After an eternity, here is a piece which I wrote for Knol, expecting some discordant notes. HERE IT GOES:


Friday, April 27, 2007


Reviewing is an art. Especially, movies. A great critique need not be a great filmmaker. In most cases, it is not. In most media organisations, KIDS have donned the critics lobes. Most of them fail to understand what a movie is all about. They just write stories. And the plot – the worst thing one can do to a film. It essentially kills the film. And any interest left in a prospective movie-goer.

Many don’t have even a clue about its cinematic pluses or minuses. Either they get carried by the leading actor and actress. Or by the director. Or by the big production houses. Filmmakers are livid when they read or watch or listen to the reviews. Most reviewers don’t even touch on the direction, or its technicians who would have spent sleepless nights before the movie’s release date.

Take this example. Director Bala, who rewrote the Tamil cinema’s characters, with his brilliant Sethu, Nanda and Pithamagan, told me in an interview that he could not sleep for seven days prior to the release of Pithamagan. The tension was visible on his face though he tried his best to hide it. We had a three-hour chat at his Chennai residence two days before Pithamagan's release. He told me about the perils filmmaking. Though he enjoyed every bit of it, he said, it was too stressful, especially before the release. I could not believe that such a master technician could have such a nervous period. I could understand Bala. I have seen what he did and what he does. Like our Bharatan or the matchless Satyajit Ray, he has drawn the entire scenes on a sheet of paper and made it a log-book. Every frame is a result of a thousand thoughts. Such was his passion to cinema. The Outlook magazine called him Lord of Crypts. Later after the release when I met him, Bala was all smiles – for obvious reasons.
Sorry for deviating from the topic. That is the pain that filmmakers take. It is their blood. So when some kids (some elders as well) who sit in glasshouses tear apart a movie, directors will not agree. And will feel hurt. Of late, the bloggers too toe the line. It is rare to read good reviews.
Which is why when one of my friends Don Sebastian mailed me the afterthoughts of Tamil film, Veyil, I read it with pleasure. To me, it is the best ‘review ‘in recent times. The interesting part is that he did not write the piece for a media (though he works for one) or a blog. He just scribbled it down as self-impressions. The observation of capturing light and the sun-burnt lives was brilliant. And Veyil being a character itself. And the reference to Tornatore's epic Cinema Paradiso. Don said, it is not a review, but just impressions. It was, really.

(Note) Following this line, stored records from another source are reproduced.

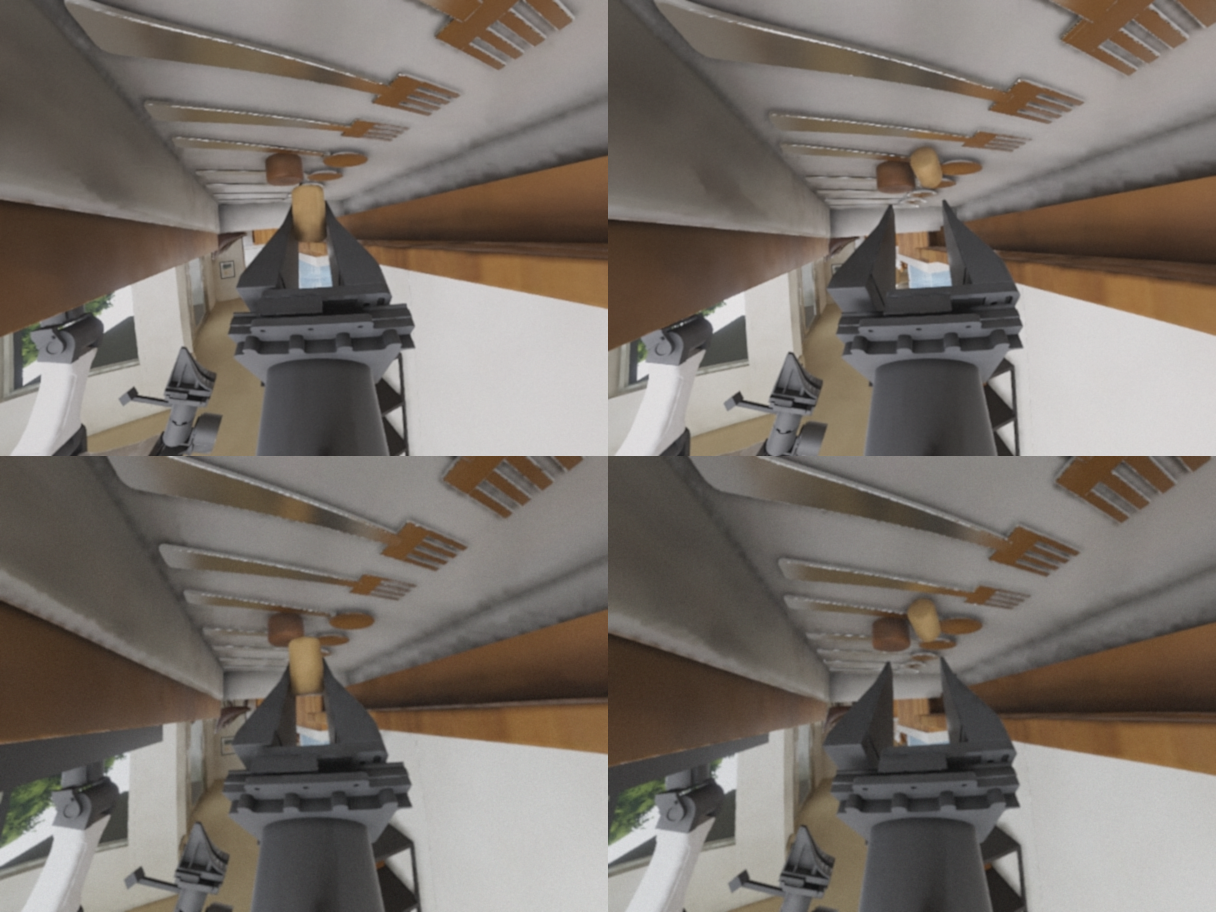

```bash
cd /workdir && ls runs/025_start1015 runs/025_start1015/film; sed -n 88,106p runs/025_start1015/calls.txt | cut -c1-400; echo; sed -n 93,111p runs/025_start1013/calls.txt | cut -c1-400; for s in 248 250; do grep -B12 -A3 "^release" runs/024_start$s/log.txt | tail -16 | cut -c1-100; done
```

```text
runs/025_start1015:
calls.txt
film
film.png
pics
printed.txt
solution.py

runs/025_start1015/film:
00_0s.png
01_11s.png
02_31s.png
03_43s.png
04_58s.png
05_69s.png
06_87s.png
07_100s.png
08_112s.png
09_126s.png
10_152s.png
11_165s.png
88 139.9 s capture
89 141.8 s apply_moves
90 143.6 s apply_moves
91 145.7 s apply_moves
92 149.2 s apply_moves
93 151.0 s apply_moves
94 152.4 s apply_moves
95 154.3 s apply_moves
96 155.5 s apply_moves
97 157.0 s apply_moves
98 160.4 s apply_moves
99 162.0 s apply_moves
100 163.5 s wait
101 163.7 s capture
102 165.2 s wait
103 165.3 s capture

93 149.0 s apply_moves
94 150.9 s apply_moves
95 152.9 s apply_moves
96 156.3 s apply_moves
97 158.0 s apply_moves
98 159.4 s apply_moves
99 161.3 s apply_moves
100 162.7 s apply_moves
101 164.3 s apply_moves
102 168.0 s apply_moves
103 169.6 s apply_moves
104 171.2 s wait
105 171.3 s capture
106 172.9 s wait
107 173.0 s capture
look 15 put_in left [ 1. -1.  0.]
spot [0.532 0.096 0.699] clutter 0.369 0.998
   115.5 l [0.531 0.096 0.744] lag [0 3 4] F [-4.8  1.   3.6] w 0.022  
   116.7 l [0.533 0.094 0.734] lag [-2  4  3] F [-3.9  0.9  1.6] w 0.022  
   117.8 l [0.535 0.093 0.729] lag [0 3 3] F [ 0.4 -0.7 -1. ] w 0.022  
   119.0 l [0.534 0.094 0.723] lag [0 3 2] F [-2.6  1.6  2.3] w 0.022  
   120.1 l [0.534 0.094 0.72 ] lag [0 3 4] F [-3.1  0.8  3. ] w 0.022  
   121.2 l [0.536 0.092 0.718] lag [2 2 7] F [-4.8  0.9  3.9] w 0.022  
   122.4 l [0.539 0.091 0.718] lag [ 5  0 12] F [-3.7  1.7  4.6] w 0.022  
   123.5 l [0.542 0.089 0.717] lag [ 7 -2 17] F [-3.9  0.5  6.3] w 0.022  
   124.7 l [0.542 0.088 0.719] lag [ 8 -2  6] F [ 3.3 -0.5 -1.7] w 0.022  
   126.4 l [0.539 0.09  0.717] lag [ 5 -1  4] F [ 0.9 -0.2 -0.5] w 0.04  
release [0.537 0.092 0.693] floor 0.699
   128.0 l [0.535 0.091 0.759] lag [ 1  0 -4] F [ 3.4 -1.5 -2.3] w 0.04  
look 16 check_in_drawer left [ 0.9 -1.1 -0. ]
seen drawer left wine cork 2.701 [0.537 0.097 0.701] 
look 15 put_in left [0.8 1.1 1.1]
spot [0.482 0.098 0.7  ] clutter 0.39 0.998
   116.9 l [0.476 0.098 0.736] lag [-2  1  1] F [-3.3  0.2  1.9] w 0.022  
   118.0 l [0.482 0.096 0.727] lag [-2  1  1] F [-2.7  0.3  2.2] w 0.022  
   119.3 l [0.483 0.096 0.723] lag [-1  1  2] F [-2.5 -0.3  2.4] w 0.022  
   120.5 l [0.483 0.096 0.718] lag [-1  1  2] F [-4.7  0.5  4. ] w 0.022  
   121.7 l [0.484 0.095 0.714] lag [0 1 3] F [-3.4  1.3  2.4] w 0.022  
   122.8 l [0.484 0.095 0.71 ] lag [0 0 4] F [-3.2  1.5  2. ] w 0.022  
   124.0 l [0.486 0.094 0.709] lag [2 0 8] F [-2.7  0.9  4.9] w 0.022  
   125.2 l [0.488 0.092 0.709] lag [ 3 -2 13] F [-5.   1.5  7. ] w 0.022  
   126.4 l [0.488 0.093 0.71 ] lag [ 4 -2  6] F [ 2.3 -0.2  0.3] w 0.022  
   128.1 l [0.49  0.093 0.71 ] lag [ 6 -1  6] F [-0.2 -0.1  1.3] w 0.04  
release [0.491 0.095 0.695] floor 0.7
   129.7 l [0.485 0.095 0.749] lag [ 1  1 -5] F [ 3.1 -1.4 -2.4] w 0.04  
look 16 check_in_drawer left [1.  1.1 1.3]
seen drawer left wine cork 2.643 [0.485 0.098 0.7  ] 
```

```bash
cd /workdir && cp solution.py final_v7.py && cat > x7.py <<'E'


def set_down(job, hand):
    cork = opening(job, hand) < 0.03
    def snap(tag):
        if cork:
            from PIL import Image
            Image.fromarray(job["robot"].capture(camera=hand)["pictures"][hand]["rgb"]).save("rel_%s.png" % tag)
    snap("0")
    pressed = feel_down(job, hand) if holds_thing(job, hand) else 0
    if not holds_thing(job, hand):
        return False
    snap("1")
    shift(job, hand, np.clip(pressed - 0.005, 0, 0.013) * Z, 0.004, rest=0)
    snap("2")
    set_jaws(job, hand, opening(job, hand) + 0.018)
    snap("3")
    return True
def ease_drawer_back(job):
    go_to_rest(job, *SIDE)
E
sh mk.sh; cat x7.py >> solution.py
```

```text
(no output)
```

The review is here for you:

NO word could embody so much of Tamil Nadu as Veyil does. (Veyil is sun, sunrays, light and heat.) When Vasanthabalan chose the word for his debut movie's title, it has to be about sunburnt lives. From the first scene, the movie tries to capture the blinding sun of tropical Tamil Nadu. Light gives birth to photography, but Tamil Nadu's light is a challenge for photographers, who opt for the soft light of Pollachi and Theni.
Virudhu Nagar in southern Tamil Nadu epitomizes everything that puts off cameramen. Barren landscapes, parched riverbeds, dry bushes and an overexposed sky. Still sun and cinema are living characters in Vasanthabalan's movie. Veyilodu vilayadi, Veyilodu uravadi…Muthukumar's theme song and Vasanthabalan's visualization sizzles the air-conditioned auditorium. It's the free, raw, vibrant, innocent spirit of the land.
Consider this fleeting frame: Boys eating stolen corns by the shadow of a lone palm tree.
The tagline says, 'Life journey of two men'. These men raided cornfields, chased moon and bunked class to watch movies as little boys. Adult idealism and corporal punishment followed and the elder brother elopes with his mother's ornaments. Midway, MG Ramachandran's smile waylays him. Here, in a small-town talkies, he finds his destiny. The projector operator is a hero in a land full of matinee idols.
Like all wannabe filmmakers, Vasanthabalan must have dreamt of making a movie like Cinema Paradiso when he was assisting Shankar the director. (Veyil is the third movie from Shankar the producer.) His protagonist Murugeshan travels through MGR, Rajnikanth, Vijayakanth and Karthik. He finds and loses life and love in Kaniappan talkies, like Salvatore in Guiseppe Tornatore's Cinema Paradiso.
The inspiration turned into brilliant evocation of Tamil Nadu's endless fascination with celluloid. Reel and real merge here. Light, like sunrays, creates and manipulates lives. But the movie refuses to rise to the league of Paradiso. True to Indian tradition, the filmmaker kills his protagonist. We still need a death or wedding for a climax of our movies, when the protagonist is not a superman out to eliminate the evil ones.
Yet Veyil lets in the light to the stagnant cinema. Balan joins the league of Thankar Bachan, Cheran and Bala who keep good cinema afloat amid all those hysteric flicks. In a one-liner, the movie may be unimpressive. But the detailing, so true to life, makes it a memorable movie. Pasupathi's Murugeshan, who takes beatings after beatings from life, is a poignant portrayal of longing for love. A man's search for his space in life.
The scene: Pasupathi's Murugeshan hides the soap so that his long-lost mother comes to bathe him. Wonder anyone bothered to depict a grown-up man's yearning to lie on his mother's lap. (Not to forget Ram.)


Monday, January 08, 2007


The Mid Day, Bombay’s most influential tabloid, ran a front-page headline: “Move over Mammooty and Mohanlal, Sreesanth has arrived.” Ravi Shastri and Harsha Bhogle were heard on TV saying Sree is the most popular Malayalee in Kerala. All this happened after the Kerala speedster ripped through the South African top-order at the Wanderers. I wondered: Was it so? I never knew. Then some of my colleagues started congratulating me on behalf of Sreesanth just because I am from Kerala. They asked me if he was a superstar in Kerala. I said ‘No;. Sreesanth was suddenly the talking point. But frankly, I was not excited. Nor am I a fan of Sreesanth. If I love and admire anyone in this Indian team, it is only one man: the courageous Sourav Chandidas Ganguly. Let me not talk about Dada. No blogger can capture his determination and passion.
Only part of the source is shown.